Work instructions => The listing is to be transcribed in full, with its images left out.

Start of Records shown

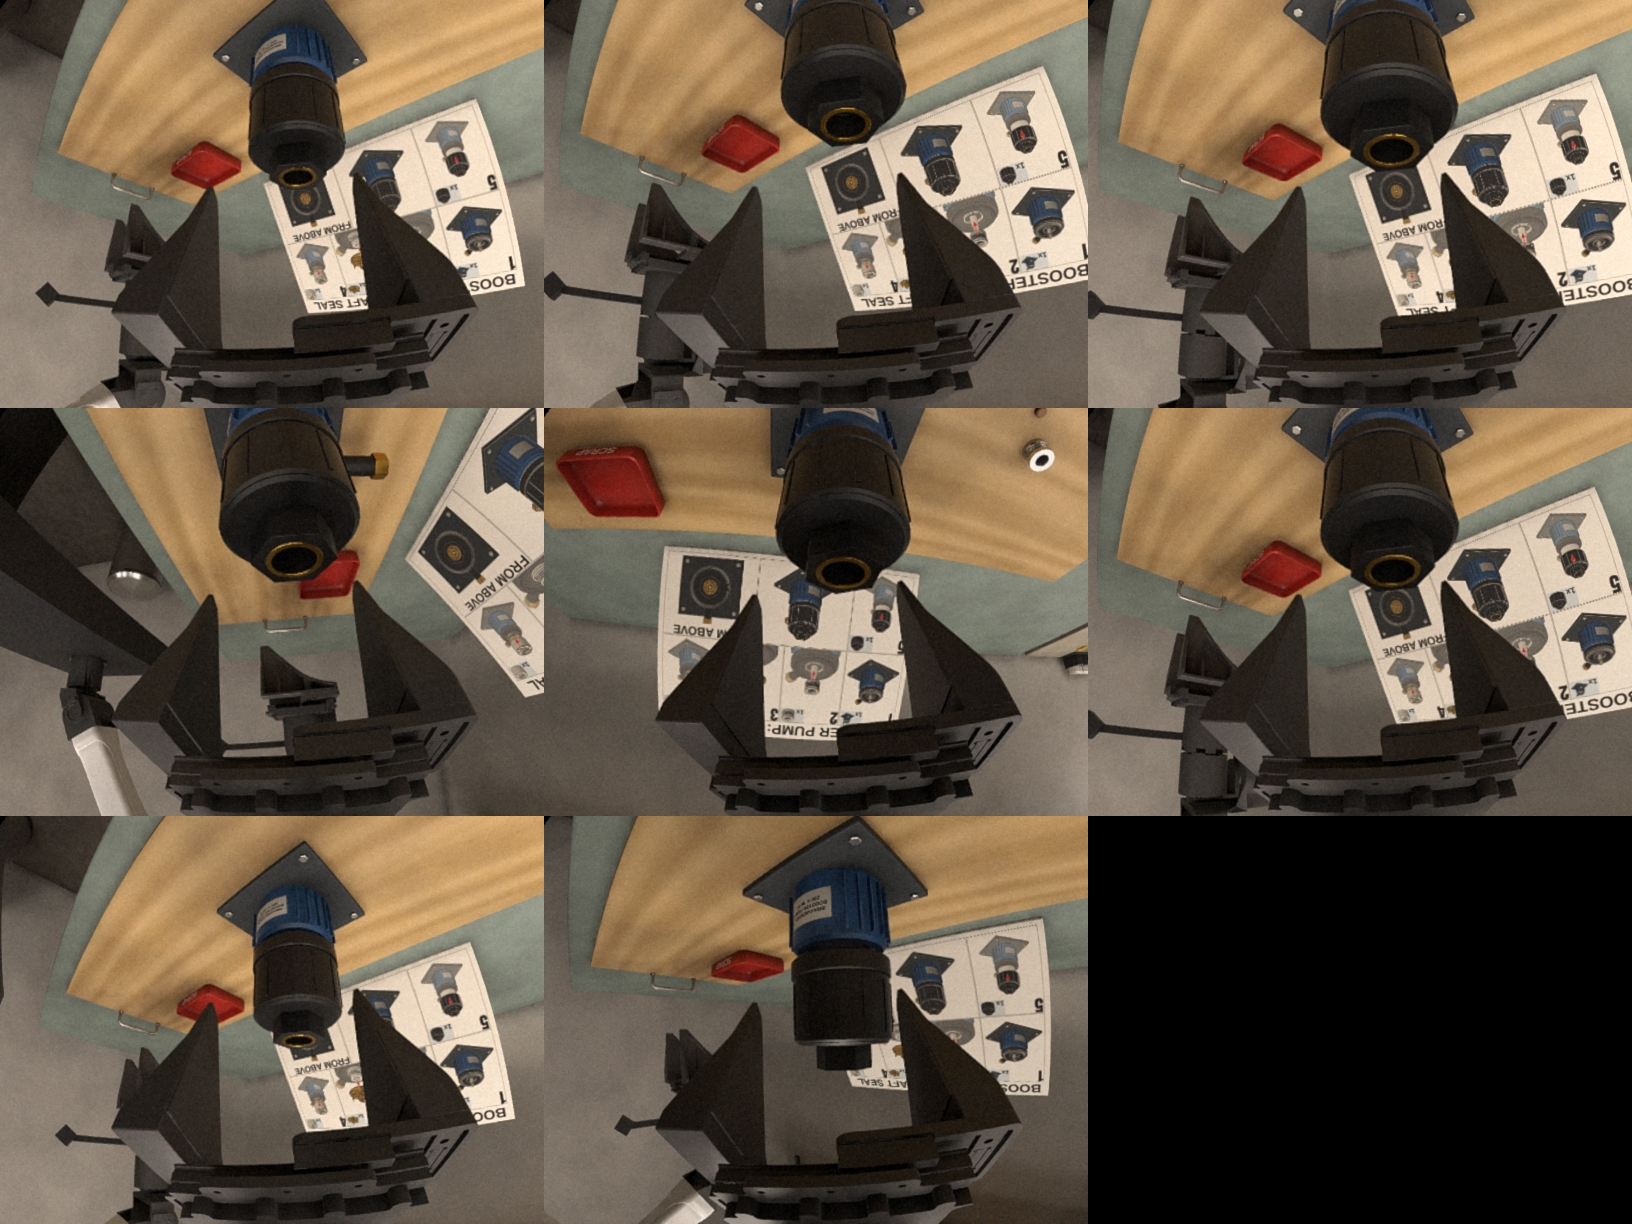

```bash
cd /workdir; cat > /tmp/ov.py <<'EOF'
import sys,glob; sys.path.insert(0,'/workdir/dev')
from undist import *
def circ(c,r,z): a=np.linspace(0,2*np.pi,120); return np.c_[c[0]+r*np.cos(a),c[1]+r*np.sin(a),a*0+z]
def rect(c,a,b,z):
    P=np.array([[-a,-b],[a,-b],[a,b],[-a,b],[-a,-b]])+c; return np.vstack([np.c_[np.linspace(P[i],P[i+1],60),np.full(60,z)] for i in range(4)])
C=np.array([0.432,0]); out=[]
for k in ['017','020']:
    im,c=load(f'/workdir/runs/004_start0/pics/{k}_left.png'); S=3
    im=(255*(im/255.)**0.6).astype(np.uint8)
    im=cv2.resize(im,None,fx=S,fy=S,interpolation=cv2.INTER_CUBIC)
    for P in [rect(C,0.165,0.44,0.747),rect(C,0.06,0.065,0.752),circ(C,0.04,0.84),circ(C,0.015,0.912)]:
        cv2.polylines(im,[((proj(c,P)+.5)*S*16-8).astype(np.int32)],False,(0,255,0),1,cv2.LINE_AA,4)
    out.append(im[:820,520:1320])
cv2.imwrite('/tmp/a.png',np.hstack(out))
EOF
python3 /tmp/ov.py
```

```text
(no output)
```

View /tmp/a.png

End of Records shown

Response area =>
```bash
cd /workdir; cat > /tmp/ov.py <<'EOF'
import sys,glob; sys.path.insert(0,'/workdir/dev')
from undist import *
def circ(c,r,z): a=np.linspace(0,2*np.pi,120); return np.c_[c[0]+r*np.cos(a),c[1]+r*np.sin(a),a*0+z]
def rect(c,a,b,z):
    P=np.array([[-a,-b],[a,-b],[a,b],[-a,b],[-a,-b]])+c; return np.vstack([np.c_[np.linspace(P[i],P[i+1],60),np.full(60,z)] for i in range(4)])
C=np.array([0.432,0]); out=[]
for k in ['017','020']:
    im,c=load(f'/workdir/runs/004_start0/pics/{k}_left.png'); S=3
    im=(255*(im/255.)**0.6).astype(np.uint8)
    im=cv2.resize(im,None,fx=S,fy=S,interpolation=cv2.INTER_CUBIC)
    for P in [rect(C,0.165,0.44,0.747),rect(C,0.06,0.065,0.752),circ(C,0.04,0.84),circ(C,0.015,0.912)]:
        cv2.polylines(im,[((proj(c,P)+.5)*S*16-8).astype(np.int32)],False,(0,255,0),1,cv2.LINE_AA,4)
    out.append(im[:820,520:1320])
cv2.imwrite('/tmp/a.png',np.hstack(out))
EOF
python3 /tmp/ov.py
```

```text
(no output)
```

View /tmp/a.png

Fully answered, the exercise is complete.